Concrete is a widely used building material due to its strength, durability, and low cost. However, the responsibility of construction sector in climate change encourages the development of low carbon concrete compositions of which the performance and durability in not so well consolidated[1], [2]. The use of hydraulic and pozzolanic by-products allows to reduce the carbon dioxide emissions related to portland clinker production and provides a way to obtain a more sustainable binder for the construction industry but research is needed on the evolution of the physic-chemical properties which constitute the indicators of durability throughout the life the low carbon concrete. To ensure the requirements, it is necessary to use non-destructive testing (NDT) methods for auscultation and evaluation of these structures.
This article discusses the use of electrical resistivity and Young's modulus as non-destructive methods. Electrical resistivity is a measure of the ability of concrete to oppose to electric conduction, and it is related to the porosity and moisture content of material. Young's modulus is a measure of the stiffness of the concrete and can be used to determine the strength and elasticity of the material.
In this paper, we will investigate the role of theses SCM's like slag, fly ash, silica fume, and metakaolin on the variation of these two parameters measured by NDT. The article presents the results of a study that used Wenner electrical resistivity with four electrodes and the dynamic Young's modulus measurements performed on 5 low carbon mixtures of mortar exposed in water cure to assess the microstructure evolution during the hydration phases and pozzolanic reactions and the properties changes with time curing. Different replacement rates of clinker by SCM are used in theses binary compositions, but the water to binder ratio is fixed as well as the total binder quantity and the sand over binder.

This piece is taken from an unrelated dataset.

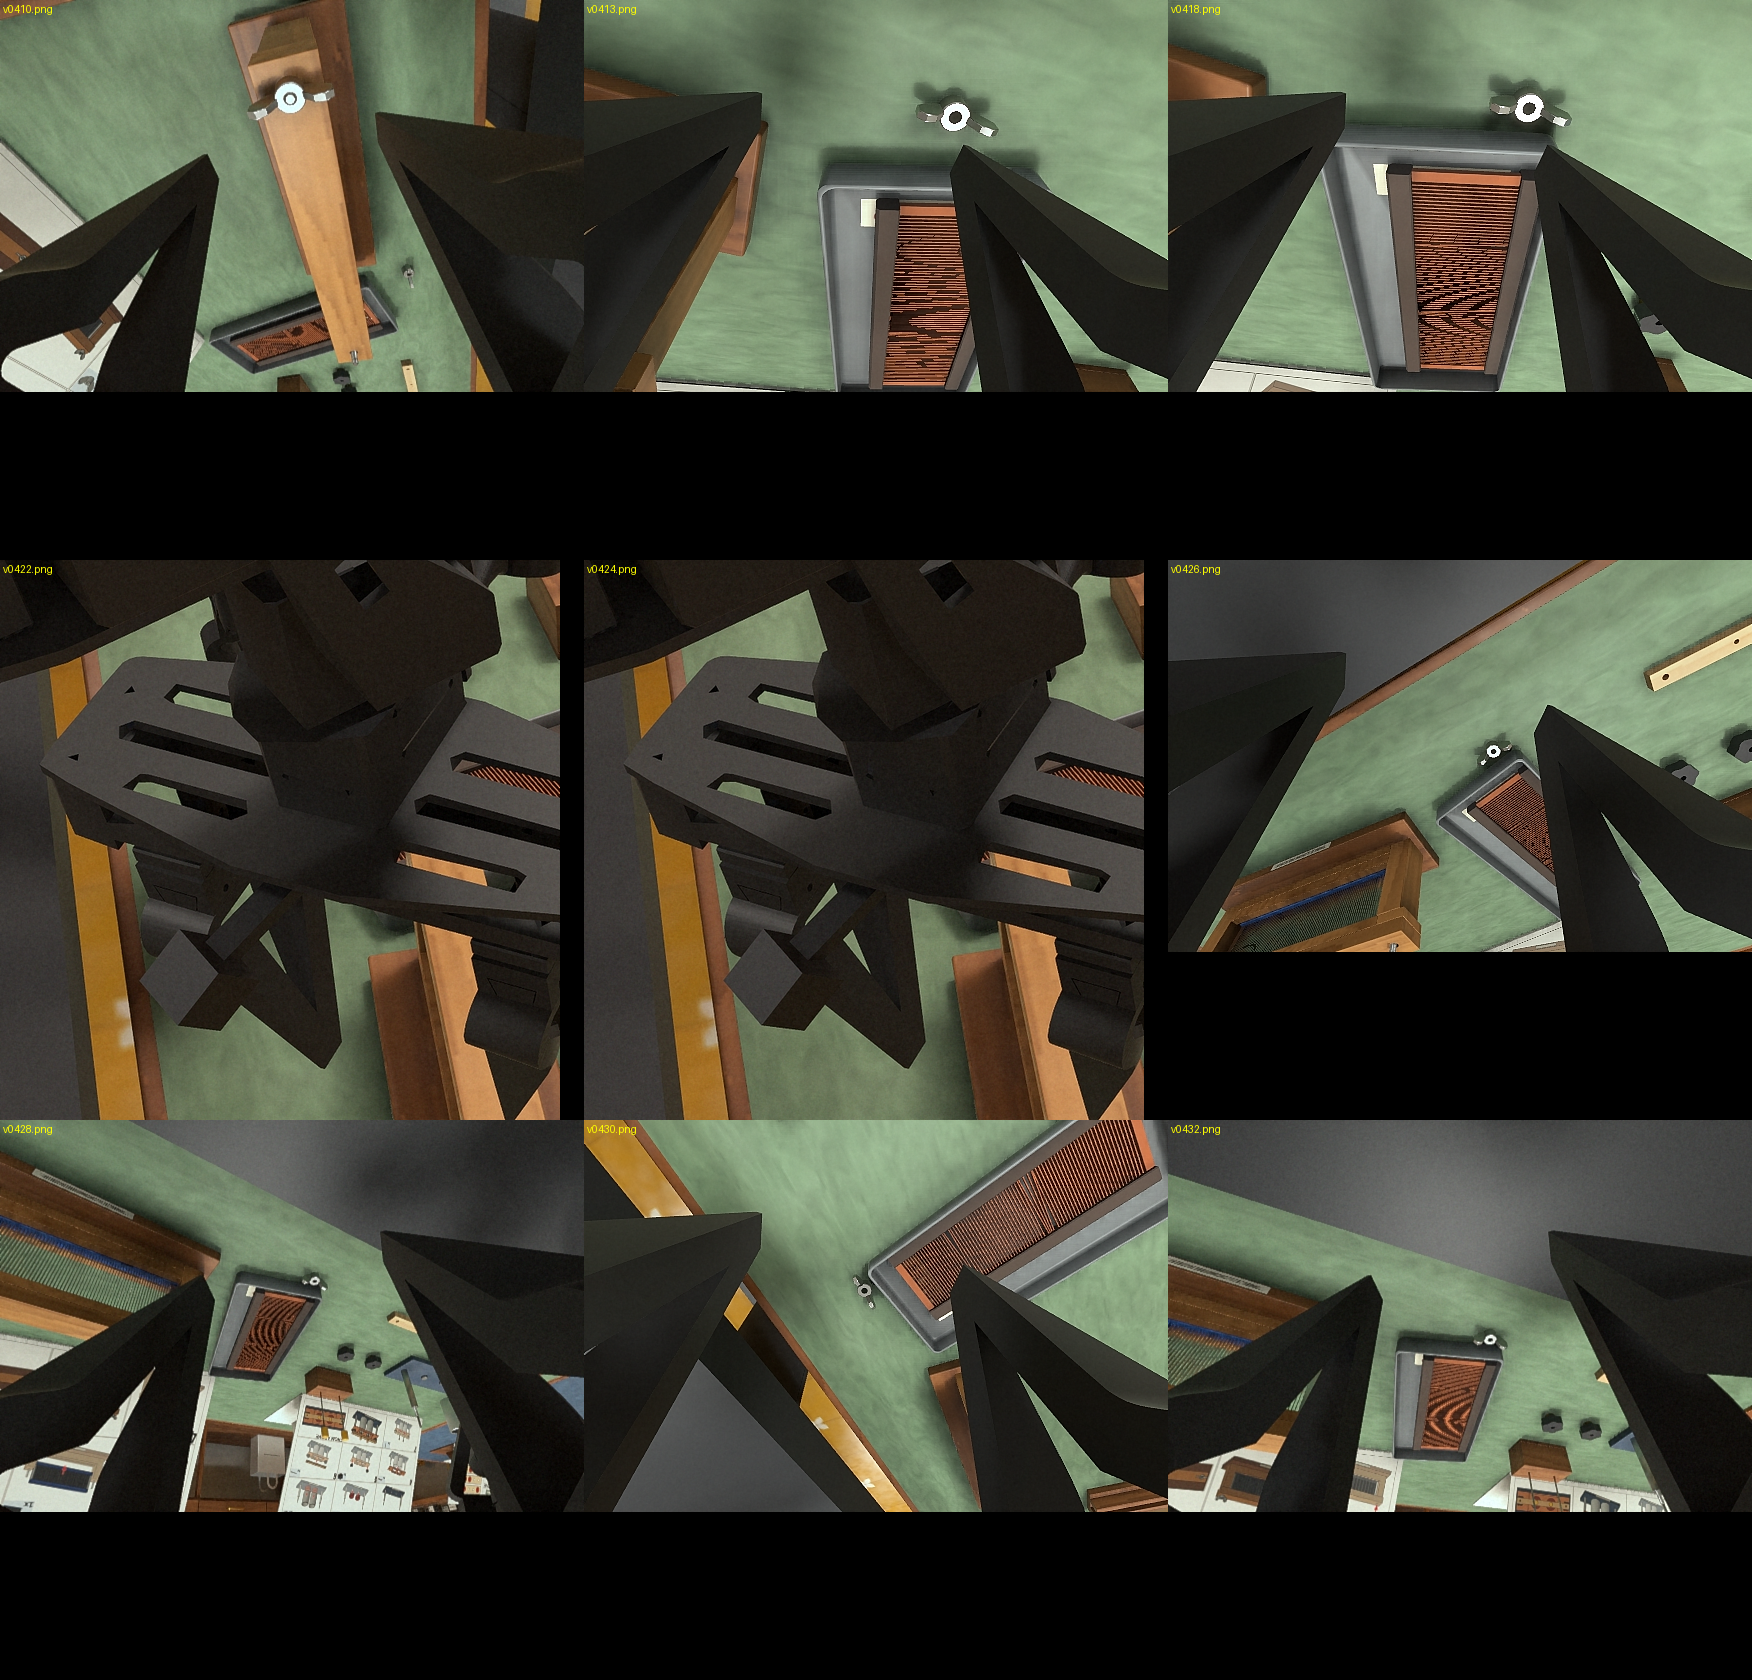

The optimum percentages of each SCM according to the literature and norms is used in all of our binary compositions.
The results of this study allows us to assess the influence of different binders as replacement of cement on the resistivity measures and the elastic young modulus of mortar at a young age (0 to 2 years) and to be able to understand the changes when analysing the results of other tests that are performed in the PhD thesis.
References:
[1] M. C. G. Juenger and R. Siddique, “Recent advances in understanding the role of supplementary cementitious materials in concrete,” Cement and Concrete Research, vol. 78, pp. 71–80, Dec. 2015, doi: 10.1016/j.cemconres.2015.03.018.
[2] N. De Belie, M. Soutsos, and E. Gruyaert, Eds., Properties of Fresh and Hardened Concrete Containing Supplementary Cementitious Materials: State-of-the-Art Report of the RILEM Technical Committee 238-SCM, Working Group 4, vol. 25. Cham: Springer International Publishing, 2018. doi: 10.1007/978-3-319-70606-1.